5. The attorney-client privilege covers verbal statements, documents and tangible objects conveyed by the client to an attorney in confidence for the purpose of legal advice. Further the privilege applies to both oral and written confidential communications, either originating from the client or from the lawyer in response to a client’s inquiries. Upjohn Company v. United States, 449 U.S. at 389; Haines v. Liggett Group, 975 F. 2d 81, 90 (3d Cir. 1992);

6. Communications with an attorney for purposes such as business, which do not relate directly to the rendering of legal advice, may not constitute confidential communications. United States v. Abrahams, 905 F. 2d 1276, 1283 (9th Cir. 1990); In re Kidder Peabody Securities Litigation, 168 F.R.D. 459, 462 (S.D. N.Y. 1996). Courts have held that communications outside the privilege include communications to third parties as part of business transactions, legal advice rendered for tax opinions which were ultimately used for tax returns, opinions used to solicit investors, and when legal advice was used in private placement memorandum. United States v. Bernard, 877 F. 2d 1463, 1465 (10th Cir. 1989); United States v. Cote, 456 F. 2d 142, 144 (8th Cir. 1972).

C. CONFIDENTIALITY AND WAIVER OF THE PRIVILEGE

1. The primary requirement of the attorney-client privilege is confidentiality of communications. Thus the existence of an attorney-client relationship does not, in and of itself, create a presumption of confidentiality. The client must intend that the communication with the attorney remain confidential. If the client intended that the information be published or imparted to others, the privilege will not apply. In re Grand Jury Proceedings, 727 F. 2d 1352, 1355 (4th Cir. 1984).
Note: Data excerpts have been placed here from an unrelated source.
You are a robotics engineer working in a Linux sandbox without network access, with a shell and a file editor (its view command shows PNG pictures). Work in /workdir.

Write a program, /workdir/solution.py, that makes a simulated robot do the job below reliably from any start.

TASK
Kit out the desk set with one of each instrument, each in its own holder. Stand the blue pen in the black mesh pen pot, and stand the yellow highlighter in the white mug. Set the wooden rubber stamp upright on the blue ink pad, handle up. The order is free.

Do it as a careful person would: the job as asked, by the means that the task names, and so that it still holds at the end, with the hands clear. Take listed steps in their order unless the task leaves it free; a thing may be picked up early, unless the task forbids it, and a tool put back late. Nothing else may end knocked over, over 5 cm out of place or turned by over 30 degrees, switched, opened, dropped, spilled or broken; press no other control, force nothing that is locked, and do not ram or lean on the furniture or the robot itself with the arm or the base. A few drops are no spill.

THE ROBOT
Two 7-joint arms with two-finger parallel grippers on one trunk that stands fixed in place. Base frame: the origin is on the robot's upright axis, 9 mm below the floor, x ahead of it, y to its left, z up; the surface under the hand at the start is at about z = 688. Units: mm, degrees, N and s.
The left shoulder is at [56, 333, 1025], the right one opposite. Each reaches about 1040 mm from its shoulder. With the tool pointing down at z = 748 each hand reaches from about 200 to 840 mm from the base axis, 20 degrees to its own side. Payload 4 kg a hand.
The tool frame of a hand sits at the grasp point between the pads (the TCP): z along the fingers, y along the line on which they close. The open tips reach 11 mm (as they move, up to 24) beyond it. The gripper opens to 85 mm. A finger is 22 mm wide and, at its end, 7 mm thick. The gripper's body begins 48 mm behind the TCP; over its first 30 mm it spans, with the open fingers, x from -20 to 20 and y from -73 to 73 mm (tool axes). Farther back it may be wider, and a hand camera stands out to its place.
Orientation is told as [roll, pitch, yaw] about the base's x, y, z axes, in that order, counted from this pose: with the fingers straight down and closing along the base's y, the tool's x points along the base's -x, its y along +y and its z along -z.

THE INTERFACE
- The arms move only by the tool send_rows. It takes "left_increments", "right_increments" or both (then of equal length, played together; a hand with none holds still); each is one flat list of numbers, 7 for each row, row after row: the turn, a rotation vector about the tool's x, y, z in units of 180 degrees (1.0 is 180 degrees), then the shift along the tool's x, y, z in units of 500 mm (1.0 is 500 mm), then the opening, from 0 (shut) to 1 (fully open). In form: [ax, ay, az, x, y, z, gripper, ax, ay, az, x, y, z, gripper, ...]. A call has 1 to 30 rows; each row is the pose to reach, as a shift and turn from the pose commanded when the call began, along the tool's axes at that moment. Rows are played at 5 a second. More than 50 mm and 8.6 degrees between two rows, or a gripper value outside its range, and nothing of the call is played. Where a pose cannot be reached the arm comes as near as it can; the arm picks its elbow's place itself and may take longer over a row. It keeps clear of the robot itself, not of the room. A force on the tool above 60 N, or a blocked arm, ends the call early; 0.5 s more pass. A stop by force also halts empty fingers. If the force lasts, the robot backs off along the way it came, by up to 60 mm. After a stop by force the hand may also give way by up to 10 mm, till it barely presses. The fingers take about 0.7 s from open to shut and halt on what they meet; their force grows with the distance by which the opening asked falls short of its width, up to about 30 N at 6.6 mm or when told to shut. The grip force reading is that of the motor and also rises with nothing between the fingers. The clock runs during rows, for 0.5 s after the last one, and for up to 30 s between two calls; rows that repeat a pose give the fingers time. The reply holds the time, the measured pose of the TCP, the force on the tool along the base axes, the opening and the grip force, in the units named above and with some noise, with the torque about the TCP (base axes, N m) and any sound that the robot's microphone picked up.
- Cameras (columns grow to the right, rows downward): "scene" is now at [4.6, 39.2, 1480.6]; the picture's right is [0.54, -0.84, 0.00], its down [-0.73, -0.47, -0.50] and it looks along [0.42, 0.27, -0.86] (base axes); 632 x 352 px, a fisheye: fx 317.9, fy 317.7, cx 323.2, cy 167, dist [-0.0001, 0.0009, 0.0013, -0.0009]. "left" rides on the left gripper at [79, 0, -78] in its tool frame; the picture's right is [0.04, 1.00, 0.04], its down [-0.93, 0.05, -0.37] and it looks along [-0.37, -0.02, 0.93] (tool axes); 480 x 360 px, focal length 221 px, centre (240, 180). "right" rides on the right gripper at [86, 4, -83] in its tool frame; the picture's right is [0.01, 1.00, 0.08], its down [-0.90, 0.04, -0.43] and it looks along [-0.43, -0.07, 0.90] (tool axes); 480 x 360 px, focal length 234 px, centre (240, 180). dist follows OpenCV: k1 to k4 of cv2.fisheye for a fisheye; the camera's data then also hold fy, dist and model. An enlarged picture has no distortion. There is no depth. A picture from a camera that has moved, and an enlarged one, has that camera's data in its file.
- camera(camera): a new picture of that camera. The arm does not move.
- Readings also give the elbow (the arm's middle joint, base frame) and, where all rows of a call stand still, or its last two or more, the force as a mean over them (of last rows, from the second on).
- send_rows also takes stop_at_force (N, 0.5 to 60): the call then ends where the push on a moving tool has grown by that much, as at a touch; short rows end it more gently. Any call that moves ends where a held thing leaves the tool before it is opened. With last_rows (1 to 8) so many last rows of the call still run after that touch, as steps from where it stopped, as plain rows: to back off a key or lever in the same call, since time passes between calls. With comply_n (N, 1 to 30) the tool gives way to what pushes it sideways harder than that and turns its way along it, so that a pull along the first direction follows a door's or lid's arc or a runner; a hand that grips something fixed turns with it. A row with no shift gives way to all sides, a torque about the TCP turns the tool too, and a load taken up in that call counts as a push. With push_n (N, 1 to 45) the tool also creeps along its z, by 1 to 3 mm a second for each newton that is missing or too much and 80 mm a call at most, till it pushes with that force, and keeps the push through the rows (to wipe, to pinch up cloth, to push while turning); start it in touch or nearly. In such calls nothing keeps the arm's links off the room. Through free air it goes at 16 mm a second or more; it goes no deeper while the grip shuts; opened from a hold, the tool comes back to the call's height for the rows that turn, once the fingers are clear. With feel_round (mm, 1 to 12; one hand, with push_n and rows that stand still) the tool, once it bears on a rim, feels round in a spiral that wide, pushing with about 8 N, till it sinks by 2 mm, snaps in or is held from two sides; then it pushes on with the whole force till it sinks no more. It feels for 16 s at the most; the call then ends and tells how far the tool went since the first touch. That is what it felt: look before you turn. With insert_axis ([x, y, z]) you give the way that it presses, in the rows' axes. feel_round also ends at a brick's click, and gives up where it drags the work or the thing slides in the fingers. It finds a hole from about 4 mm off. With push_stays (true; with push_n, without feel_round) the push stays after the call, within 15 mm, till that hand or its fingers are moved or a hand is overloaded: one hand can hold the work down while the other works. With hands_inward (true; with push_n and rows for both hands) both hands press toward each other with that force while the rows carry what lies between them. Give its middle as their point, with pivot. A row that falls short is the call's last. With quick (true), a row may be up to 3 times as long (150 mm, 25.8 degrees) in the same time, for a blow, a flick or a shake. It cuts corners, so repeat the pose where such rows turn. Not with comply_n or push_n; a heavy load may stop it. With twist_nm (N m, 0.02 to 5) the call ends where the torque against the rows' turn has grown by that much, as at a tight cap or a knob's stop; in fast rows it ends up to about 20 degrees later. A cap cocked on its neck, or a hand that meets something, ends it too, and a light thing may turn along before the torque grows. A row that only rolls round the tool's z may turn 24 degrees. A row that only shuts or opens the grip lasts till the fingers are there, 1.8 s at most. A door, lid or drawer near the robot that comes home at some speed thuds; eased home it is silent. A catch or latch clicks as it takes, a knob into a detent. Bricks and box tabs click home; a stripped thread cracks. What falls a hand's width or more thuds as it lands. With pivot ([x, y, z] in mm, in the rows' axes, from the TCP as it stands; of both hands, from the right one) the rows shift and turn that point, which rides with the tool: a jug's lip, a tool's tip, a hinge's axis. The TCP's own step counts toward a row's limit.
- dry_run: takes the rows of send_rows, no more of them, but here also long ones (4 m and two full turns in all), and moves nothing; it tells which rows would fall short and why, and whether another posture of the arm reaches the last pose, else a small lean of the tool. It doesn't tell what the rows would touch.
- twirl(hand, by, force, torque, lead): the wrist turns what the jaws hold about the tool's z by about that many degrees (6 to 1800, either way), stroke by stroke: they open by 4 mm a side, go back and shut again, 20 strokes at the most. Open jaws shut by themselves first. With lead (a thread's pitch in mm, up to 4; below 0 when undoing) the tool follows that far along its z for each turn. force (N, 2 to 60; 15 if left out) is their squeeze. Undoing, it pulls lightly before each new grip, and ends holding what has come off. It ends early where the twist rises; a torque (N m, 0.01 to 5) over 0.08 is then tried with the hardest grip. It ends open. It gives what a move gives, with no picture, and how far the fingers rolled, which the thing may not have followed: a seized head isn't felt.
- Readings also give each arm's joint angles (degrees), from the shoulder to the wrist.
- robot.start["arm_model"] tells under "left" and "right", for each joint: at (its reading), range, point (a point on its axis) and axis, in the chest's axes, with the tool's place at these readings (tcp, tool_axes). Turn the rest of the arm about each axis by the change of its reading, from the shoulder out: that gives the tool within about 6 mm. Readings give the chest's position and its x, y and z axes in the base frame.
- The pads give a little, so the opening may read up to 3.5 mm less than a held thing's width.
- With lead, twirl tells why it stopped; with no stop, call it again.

However, advocacy on the behalf of a client does not waive the confidentiality of a legal position to a third party. Natta v. Hogan, 322 F. 2d 686, 692 (10th Cir. 1968); Solomon v. Scientific American, Inc., 125 F.R.D. 34, 38 (S.D. N.Y. 1988).

2. The attorney-client privilege belongs to the client and only the client is authorized to waive the privilege. S.E.C. v. First Sec. Bank of Utah, 447 F. 2d 166, 167 (10th Cir. 1971), cert. denied, 404 U.S. 1038 (1972). In order for a waiver to occur, the client must intentionally waive the privilege. Smith v. Armour Pharmaceutical Co., 838 F. Supp 1573, 1576 (S.D. Fla. 1993).

3. Disclosures may not constitute waiver if the common interest doctrine applies. An attorney-client privilege may exist and is not deemed waived, even when the communications are made in the presence of third parties or disclosed to third parties, if the client and third parties share a common interest and the communications are considered confidential. United States v. Schwimmer, 892 F. 2d 237, 243 (2d Cir. 1989); Eureka Inv. Corp. v.. Chicago Title Ins. Co., 743 F. 2d 932, 936 (D.C. Cir. 1984); In re Grand Jury Subpoenas Duces Tecum Dated November 16, 1974, 406 F. Supp. 381, 388 (S.D.N.Y. 1975). The common interest or joint defense privilege applies if: (1) a communication occurred; (2) between clients with separate counsel either at the direction of or with the assent of counsel; (3) in the presence of or at the direction of counsel; (4) concerning matters of common legal interest. In re Grand Jury Subpoenas, 902 F. 2d 244 (4th Cir. 1990); Eisenberg v. Gagnon, 766 F. 2d 770, 787 (3d Cir. 1985); United States v. McPartlin, 595 F. 2d 1321, 1336 (7th Cir. 1979). No written agreement is necessary to memorialize the existence of a common interest privilege. In re Grand Jury Subpoenas, 902 F. 2d at 248; Sheet Metal Workers Int’l Ass’n v. Sweeney, 29 F. 3d 120 (4th Cir. 1994). The common interest privilege does not require actual litigation. SCM Corp. v. Xerox Corp., 70 F.R.D. 508, 513 (D. Conn. 1976).

II. WORK PRODUCT DOCTRINE

A. APPLICATION OF THE DOCTRINE

1. The work product doctrine complements the confidentiality protections afforded by the attorney-client privilege. The doctrine allows an attorney or his or her client to withhold production of statements and any other type of information possessed by the attorney, whether written or unwritten, gathered in anticipation of litigation. Hickman v. Taylor, 329 U.S. 495, 508 (1947); In re Special Grand Jury Proceedings, 33 F. 3d 342, 348 (4th Cir. 1994); Hamel v. General Motors, Corp., 128 F.R.D. 281, 282 (D. Kan. 1989). Materials may be covered under both the attorney-clientprivilege and work product doctrine. Upjohn Company v. United States, 499 U.S. at 398.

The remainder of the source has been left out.